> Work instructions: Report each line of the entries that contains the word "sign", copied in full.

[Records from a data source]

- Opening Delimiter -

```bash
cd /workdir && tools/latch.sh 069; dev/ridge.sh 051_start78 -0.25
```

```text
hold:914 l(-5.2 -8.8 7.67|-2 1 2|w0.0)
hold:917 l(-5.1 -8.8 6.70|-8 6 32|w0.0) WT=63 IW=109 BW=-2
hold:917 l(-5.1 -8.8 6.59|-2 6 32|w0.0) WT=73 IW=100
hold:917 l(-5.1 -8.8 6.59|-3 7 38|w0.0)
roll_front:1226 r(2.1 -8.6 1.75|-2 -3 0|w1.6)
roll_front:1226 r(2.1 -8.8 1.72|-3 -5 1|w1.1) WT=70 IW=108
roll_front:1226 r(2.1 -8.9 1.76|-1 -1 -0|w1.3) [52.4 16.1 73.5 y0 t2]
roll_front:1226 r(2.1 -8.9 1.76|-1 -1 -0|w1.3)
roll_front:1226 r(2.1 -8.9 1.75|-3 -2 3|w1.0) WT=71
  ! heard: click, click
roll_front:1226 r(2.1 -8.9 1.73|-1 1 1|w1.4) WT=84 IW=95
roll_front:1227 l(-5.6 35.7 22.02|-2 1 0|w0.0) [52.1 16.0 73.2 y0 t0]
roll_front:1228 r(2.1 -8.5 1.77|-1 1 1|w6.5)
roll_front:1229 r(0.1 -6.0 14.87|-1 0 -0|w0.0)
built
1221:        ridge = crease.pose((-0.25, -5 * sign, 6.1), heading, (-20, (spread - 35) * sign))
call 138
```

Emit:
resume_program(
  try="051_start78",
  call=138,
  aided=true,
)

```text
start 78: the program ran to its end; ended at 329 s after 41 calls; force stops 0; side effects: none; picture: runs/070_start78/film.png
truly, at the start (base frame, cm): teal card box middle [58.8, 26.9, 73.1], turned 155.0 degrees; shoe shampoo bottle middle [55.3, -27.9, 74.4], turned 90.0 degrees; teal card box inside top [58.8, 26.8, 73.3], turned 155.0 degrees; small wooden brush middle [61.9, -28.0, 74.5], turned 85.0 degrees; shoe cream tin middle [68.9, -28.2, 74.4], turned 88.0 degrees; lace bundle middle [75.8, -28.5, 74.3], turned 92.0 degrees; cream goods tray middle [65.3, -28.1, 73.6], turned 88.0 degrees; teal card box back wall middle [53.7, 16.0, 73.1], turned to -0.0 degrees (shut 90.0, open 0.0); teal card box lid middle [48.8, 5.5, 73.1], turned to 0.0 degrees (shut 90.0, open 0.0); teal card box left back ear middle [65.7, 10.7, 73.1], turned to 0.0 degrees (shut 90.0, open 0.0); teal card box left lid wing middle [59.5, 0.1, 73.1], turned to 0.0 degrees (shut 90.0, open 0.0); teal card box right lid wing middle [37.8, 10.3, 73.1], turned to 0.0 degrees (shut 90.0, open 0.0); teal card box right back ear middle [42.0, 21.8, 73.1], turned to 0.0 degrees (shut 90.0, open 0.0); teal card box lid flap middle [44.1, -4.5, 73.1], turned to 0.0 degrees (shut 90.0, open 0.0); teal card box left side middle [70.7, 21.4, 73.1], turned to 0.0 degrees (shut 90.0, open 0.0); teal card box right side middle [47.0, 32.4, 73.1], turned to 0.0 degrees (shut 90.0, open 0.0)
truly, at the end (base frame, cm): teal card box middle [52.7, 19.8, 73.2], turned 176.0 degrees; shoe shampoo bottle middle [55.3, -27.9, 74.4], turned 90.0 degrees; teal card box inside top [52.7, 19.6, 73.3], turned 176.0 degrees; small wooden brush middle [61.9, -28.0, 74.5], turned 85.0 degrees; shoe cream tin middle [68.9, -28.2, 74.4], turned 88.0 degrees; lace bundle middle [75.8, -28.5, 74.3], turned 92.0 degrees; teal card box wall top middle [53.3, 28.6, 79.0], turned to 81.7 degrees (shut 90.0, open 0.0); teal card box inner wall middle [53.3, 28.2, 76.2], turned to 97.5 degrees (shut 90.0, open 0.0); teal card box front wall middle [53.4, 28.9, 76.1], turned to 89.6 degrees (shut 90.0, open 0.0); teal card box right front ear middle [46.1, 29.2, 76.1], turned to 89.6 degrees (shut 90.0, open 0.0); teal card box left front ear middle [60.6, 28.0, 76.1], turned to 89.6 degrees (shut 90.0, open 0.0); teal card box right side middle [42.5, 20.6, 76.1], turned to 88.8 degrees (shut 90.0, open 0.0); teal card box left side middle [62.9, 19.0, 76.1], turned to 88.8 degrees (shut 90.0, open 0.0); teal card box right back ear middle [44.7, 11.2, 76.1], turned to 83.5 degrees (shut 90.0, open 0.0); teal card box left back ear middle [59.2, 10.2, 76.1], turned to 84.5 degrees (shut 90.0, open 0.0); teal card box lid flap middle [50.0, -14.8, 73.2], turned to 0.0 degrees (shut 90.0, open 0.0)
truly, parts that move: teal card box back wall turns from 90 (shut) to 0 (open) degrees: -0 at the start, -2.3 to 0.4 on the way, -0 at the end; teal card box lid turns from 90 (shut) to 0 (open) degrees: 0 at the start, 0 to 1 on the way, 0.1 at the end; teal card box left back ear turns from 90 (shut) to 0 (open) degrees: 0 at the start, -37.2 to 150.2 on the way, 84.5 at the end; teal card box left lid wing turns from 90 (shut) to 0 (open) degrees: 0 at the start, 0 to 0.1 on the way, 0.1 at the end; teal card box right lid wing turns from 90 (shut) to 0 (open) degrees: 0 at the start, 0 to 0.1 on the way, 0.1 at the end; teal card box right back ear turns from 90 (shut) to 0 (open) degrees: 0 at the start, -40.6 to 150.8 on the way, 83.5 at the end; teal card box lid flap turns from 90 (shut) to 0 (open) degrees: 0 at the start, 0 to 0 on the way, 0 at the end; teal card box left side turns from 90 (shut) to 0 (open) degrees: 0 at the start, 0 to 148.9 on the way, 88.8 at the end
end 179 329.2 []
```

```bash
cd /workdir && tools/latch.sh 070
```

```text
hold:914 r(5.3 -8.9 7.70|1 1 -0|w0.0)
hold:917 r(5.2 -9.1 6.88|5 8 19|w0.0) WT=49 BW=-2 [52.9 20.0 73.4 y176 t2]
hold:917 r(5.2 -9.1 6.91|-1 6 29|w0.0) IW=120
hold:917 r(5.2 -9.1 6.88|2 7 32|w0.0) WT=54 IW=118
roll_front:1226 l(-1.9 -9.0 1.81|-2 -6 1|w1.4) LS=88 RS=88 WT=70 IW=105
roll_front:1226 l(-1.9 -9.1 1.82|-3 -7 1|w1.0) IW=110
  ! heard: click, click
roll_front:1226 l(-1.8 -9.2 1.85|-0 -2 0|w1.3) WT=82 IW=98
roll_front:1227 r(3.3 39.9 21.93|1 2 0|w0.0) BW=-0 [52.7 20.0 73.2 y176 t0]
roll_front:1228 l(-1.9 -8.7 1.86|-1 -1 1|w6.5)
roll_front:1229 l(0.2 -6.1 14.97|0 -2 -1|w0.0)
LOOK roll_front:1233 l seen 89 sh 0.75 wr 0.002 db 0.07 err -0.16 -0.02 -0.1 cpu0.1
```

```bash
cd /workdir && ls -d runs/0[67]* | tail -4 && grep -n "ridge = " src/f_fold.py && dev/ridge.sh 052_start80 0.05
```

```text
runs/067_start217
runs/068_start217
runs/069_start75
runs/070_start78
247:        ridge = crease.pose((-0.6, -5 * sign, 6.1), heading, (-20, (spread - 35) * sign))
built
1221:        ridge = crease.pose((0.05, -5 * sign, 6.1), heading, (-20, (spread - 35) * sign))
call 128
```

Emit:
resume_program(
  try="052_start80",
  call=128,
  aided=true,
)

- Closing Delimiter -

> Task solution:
1221:        ridge = crease.pose((-0.25, -5 * sign, 6.1), heading, (-20, (spread - 35) * sign))
247:        ridge = crease.pose((-0.6, -5 * sign, 6.1), heading, (-20, (spread - 35) * sign))
1221:        ridge = crease.pose((0.05, -5 * sign, 6.1), heading, (-20, (spread - 35) * sign))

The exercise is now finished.